I strained to hear him, leaned forward toward his seat as he chewed on something that left a red smear on his fingers and covered the wheel. I watched outside for signs of the mall, the school, the movie theater, familiar landmarks, but all I saw were pine trees.
“Where are we? Is the right way?”
“According to GPS, we should be at your place in twenty minutes, give or take.”
I leaned back and tried to relax, sat on my hands in an effort to keep them warm. Where were my gloves? I kept thinking about Lew’s dinner, warm tomato sauce cooked with pork bones and a hunk of sour dough bread to sop everything up. Lew would pour a glass of red wine for my birthday, the one I kept trying to forget—forty years old, years that wouldn’t stop accumulating like the snow drifts outside the window until everything turned into slush.
“You a nurse?” Marcus asked.
“How’d you know?’
“I picked you up near the hospital and you’ve got on those clunky nurse shoes, so I figured.” For the first time, he turned around and I was startled, his eyes, cavernous and sunk into his face which was a topography of the Canadian Rockies. I was more surprised than repelled. “I could use your help with something bothering me.”
Friends and family often asked for my medical opinion. Why ask a doctor, especially just out of med school, and not a nurse who’d seen hundreds of patients? Headaches, numb fingers, blood tests, dizziness, I’d diagnosed them all and people thanked me.

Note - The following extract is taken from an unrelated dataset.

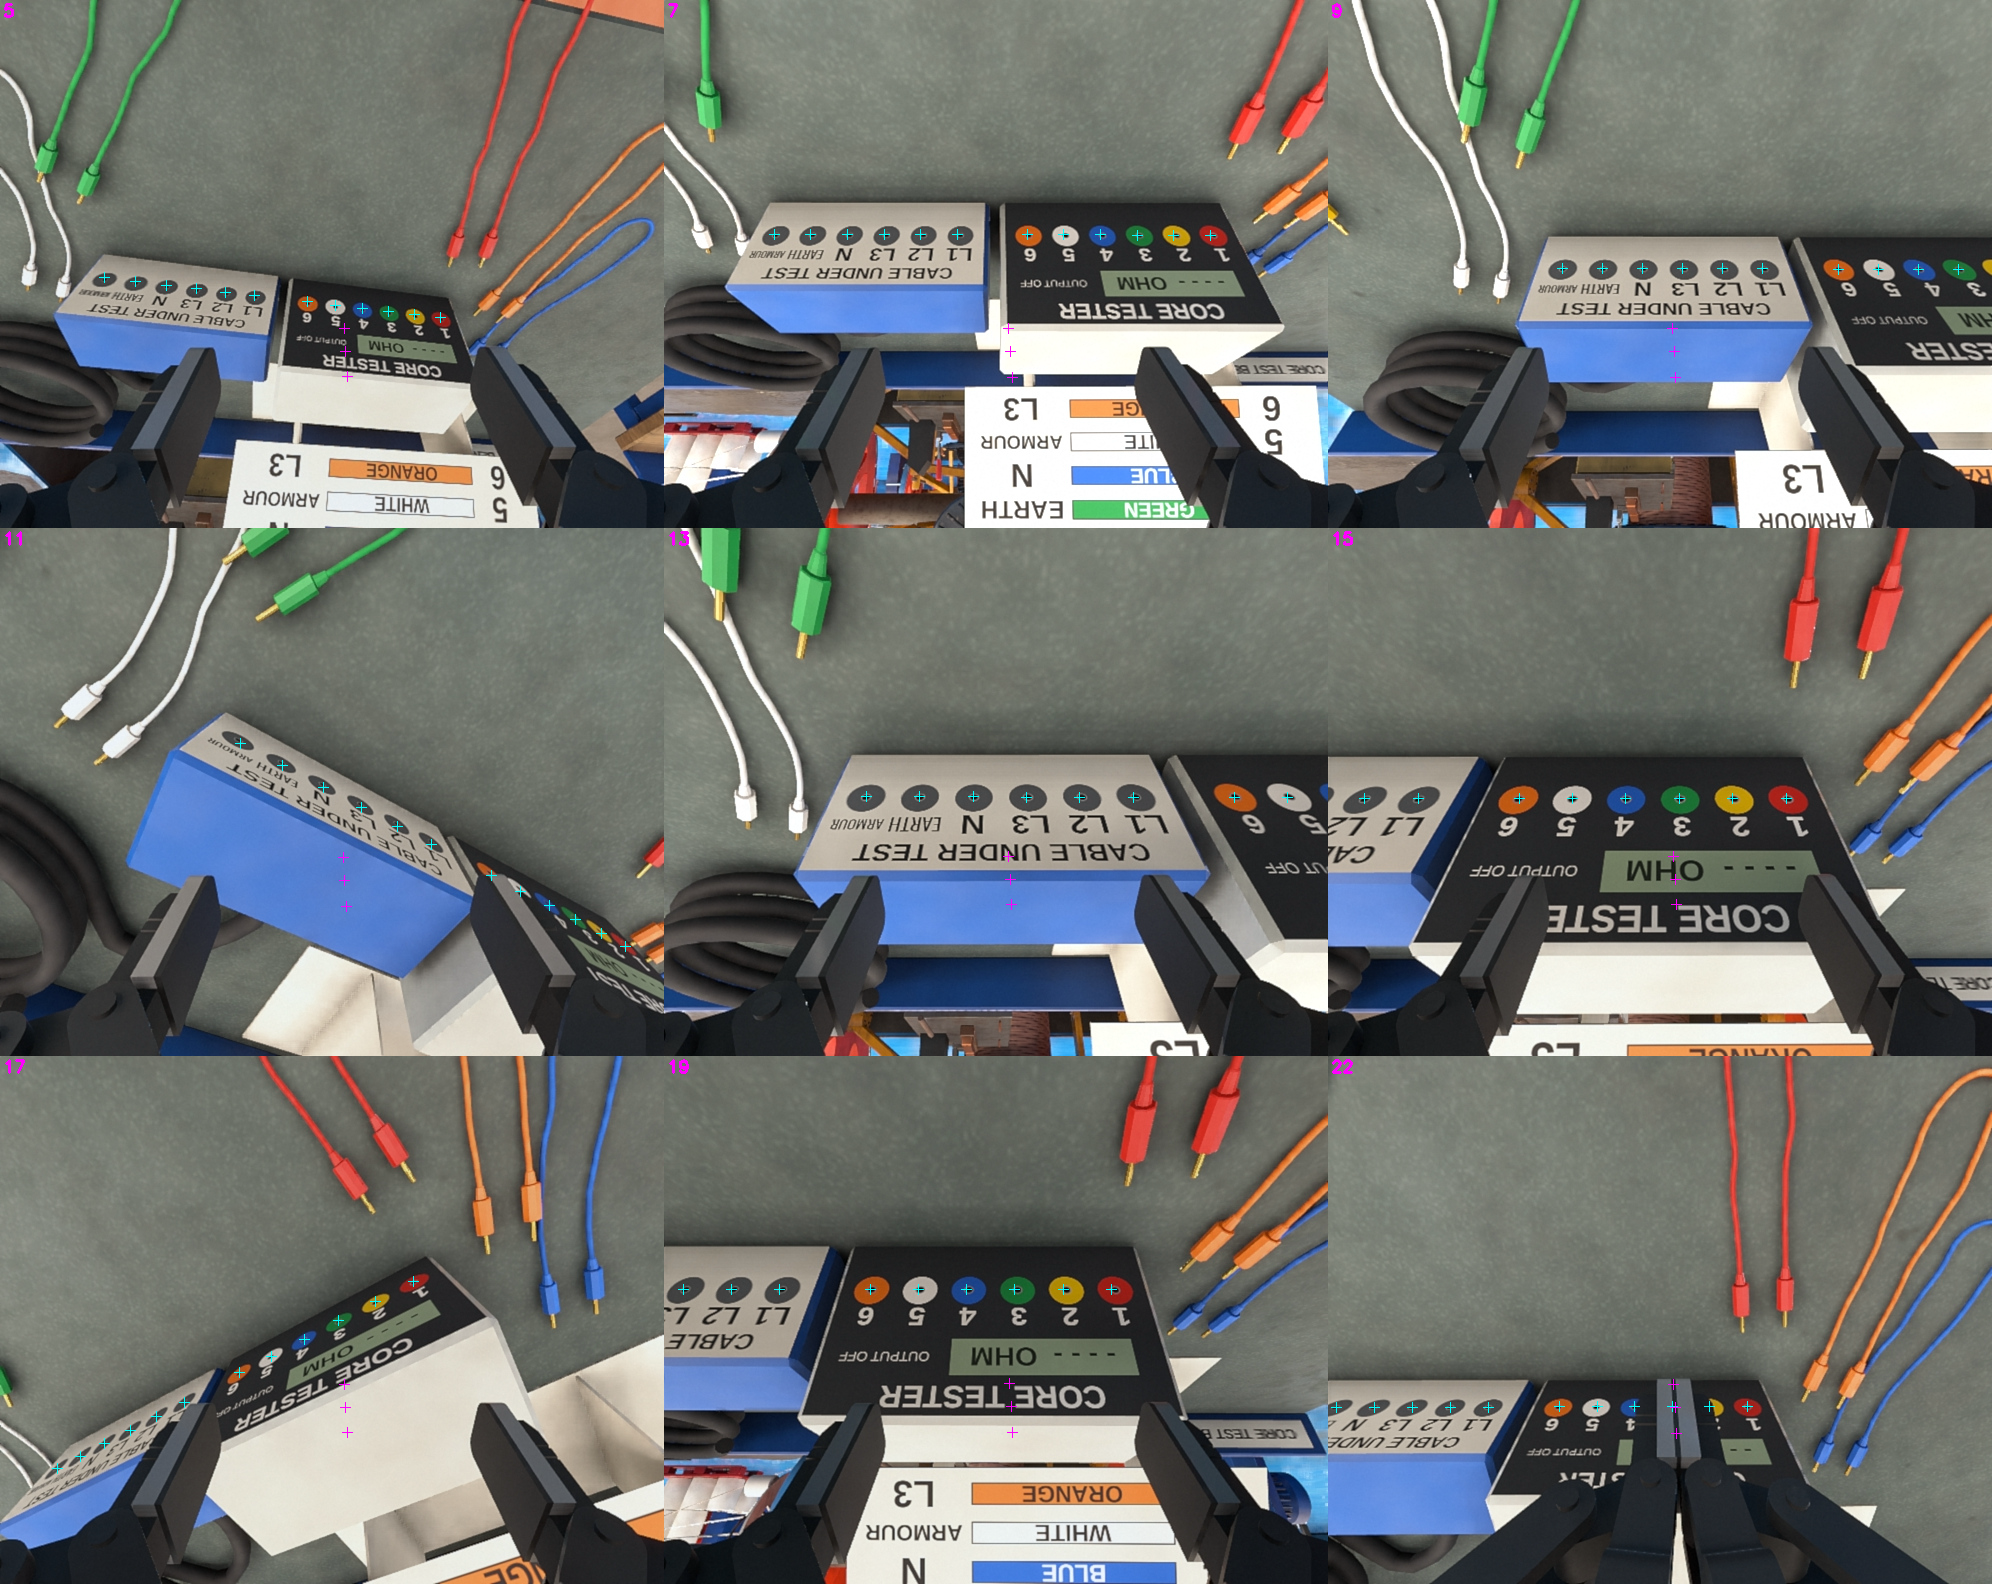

“I am trying to forgive myself for killing people.”
“You what?”
“I’m trying to forgive myself. Shouldn’t I be able to forgive myself? Wives forgive their husband’s killers every day.”
I didn’t know what kind of nutcase I was driving with sitting in a black foreign car that was polished inside to an obsidian shine. But figured that the safest thing was to humor him.
“That depends,” I tried to keep my voice steady, “on how many people you’ve killed.”
“Just today or a cumulative figure?” I was stunned by the question. He sounded like a serial killer who was playing with me before opening the trunk. “Thousands,” he said. “I’m a vampire.”
I tried not to gasp. Marcus needed help, but not from me. I was more interested in getting home safely. Turning forty suddenly seemed like a spectacular achievement. So did lasagna.
“That’s a lot of people,” I said.
“What about people killed in wars—men, women, young children.” He waited for a traffic light to turn green.
“That’s different.”
“How? I’m not a killer, just an animal who has to eat. Do you hate your cat for dropping a bird in your lap? Of course not, because that’s what cat’s do—they hunt.”
I saw my house and Lew’s profile in the kitchen. “You’re right. Some animals could live on that kind of carnage for years.” I jumped out of the car. “But I don’t think I can help you,” and I ran to the door.